England’s Test-batting crisis
That England have a Test-batting crisis has been blowing for a while and now threatening to explode into a full-blown storm. In the last two years, seven times have they been bundled out for less than 150. Trent Boult and Tim Southee swung them out for 58, Kemar Roach and Jason Holder medium-paced them for 77, Aussie quicks blasted them for 67. Even Ireland rolled them up for 85.
The tour to South Africa brought relief. Some youngsters came of age — Ollie Pope struck his maiden Test hundred, Dominic Sibley faced 774 deliveries and Rory Burns showed crab-like tenacity in the fine tradition of England openers. Wiser though were some of the English critics who pointed that the pitches were largely flat, Kagiso Rabada was mostly off-colour, Vernon Philander had aged (and he duly retired after the series) and the new crop was grossly wayward. They weren’t scrutinised like predecessors in the Steyn-Morkel pomp.
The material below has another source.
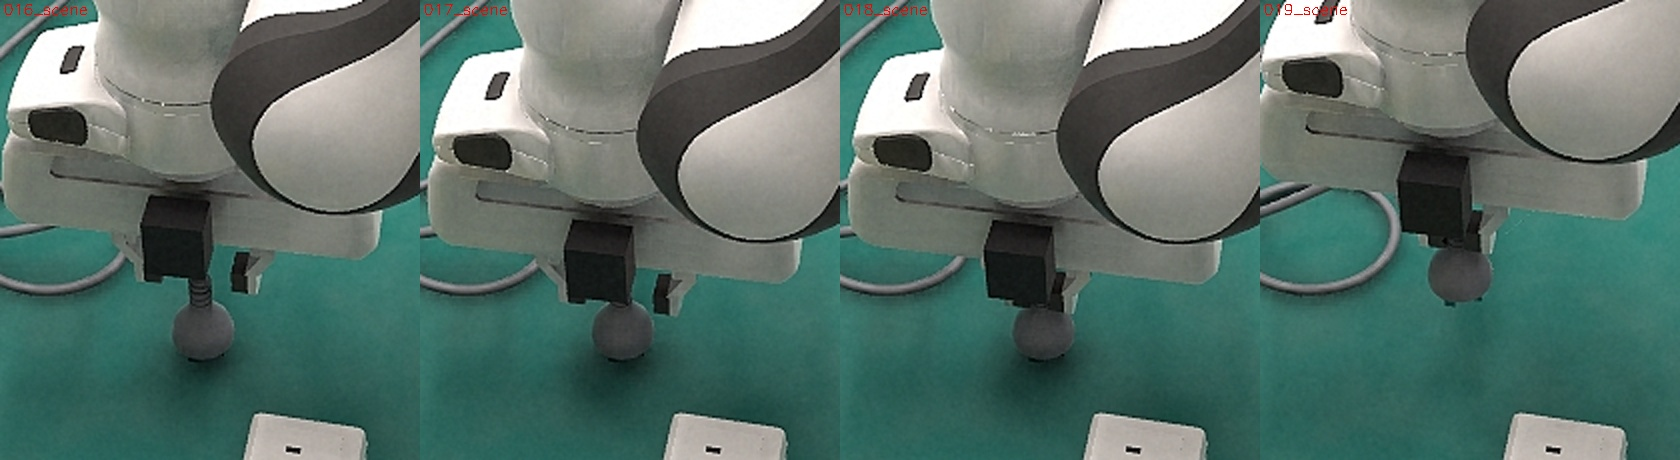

So the successes of these youngsters came with caveats, and hence the English media stayed guarded in their assessment.
After all, their numbers remain middling. Burns averages 33 in 31 innings, his opening partner Sibley’s corresponding numbers read 37 in 12, Zak Crawley’s is 31 in eight, Jos Buttler’s 31 from 75 outings, the dashing ‘keeper-batsman quickly running out of chances and Ben Stokes’s 36. Pope, with 41, is the England batsman other than Joe Root with a 40-plus average. The verdict was reserved till the home summer, where West Indies and Pakistan would descend with a phalanx of quality bowlers.
It’s not like England were oblivious to the Caribbean threat. Not after they were walloped 2-1 early last year by the same personnel. Four of the England batsmen featured in that series. Yet, they were utterly helpless in chalking plans to counter them. For Roach, Holder, Shannon Gabriel and Alzarri Joseph, it was just a matter of repeating the same old strategies.
They are a brilliantly devastating than a devastatingly brilliant unit, their success built on patience and skill than speed and hostility. They don’t look to intimidate—even the most imposing of them all, Shannon Gabriel, doesn’t threaten your life. They seldom target the ribs or heads, barely striving for blinking pace. When this group dissembles, Roach and Gabriel are already into their 30s, they would not be remembered with as much as awe or romance as their heyday stalwarts. But more as honest performers of a difficult trade. And they are the best to have flown out of the islands since Ambrose, Walsh and Ian Bishop.
This simplicity makes them all the more dangerous. The awareness that you knew what they could do but couldn’t prevent them from ravaging you. Gabriel and Alzarri hitting the deck, Roach and Holder striving for seam and swing. Methods overlapping, this is what they do. It’s like going out on a cloudy day without an umbrella and getting drenched.
Terrific as the West Indies bowled, England batsmen showed little preparedness. It’s where Root would make the difference. It’s why they feel they need him batting with heightened clarity as in the past, why they want him to rightfully reenter the bracket of modern batting greats Kane Williamson, Steve Smith and Virat Kohli. If Root doesn’t score runs and England lose the series, the debates would swirl.
Root aside, it’s time the next generation of England batsmen stamped their quality. And no better a chance than dousing the most skilful quartet of Caribbean bowlers to arrive in England this century.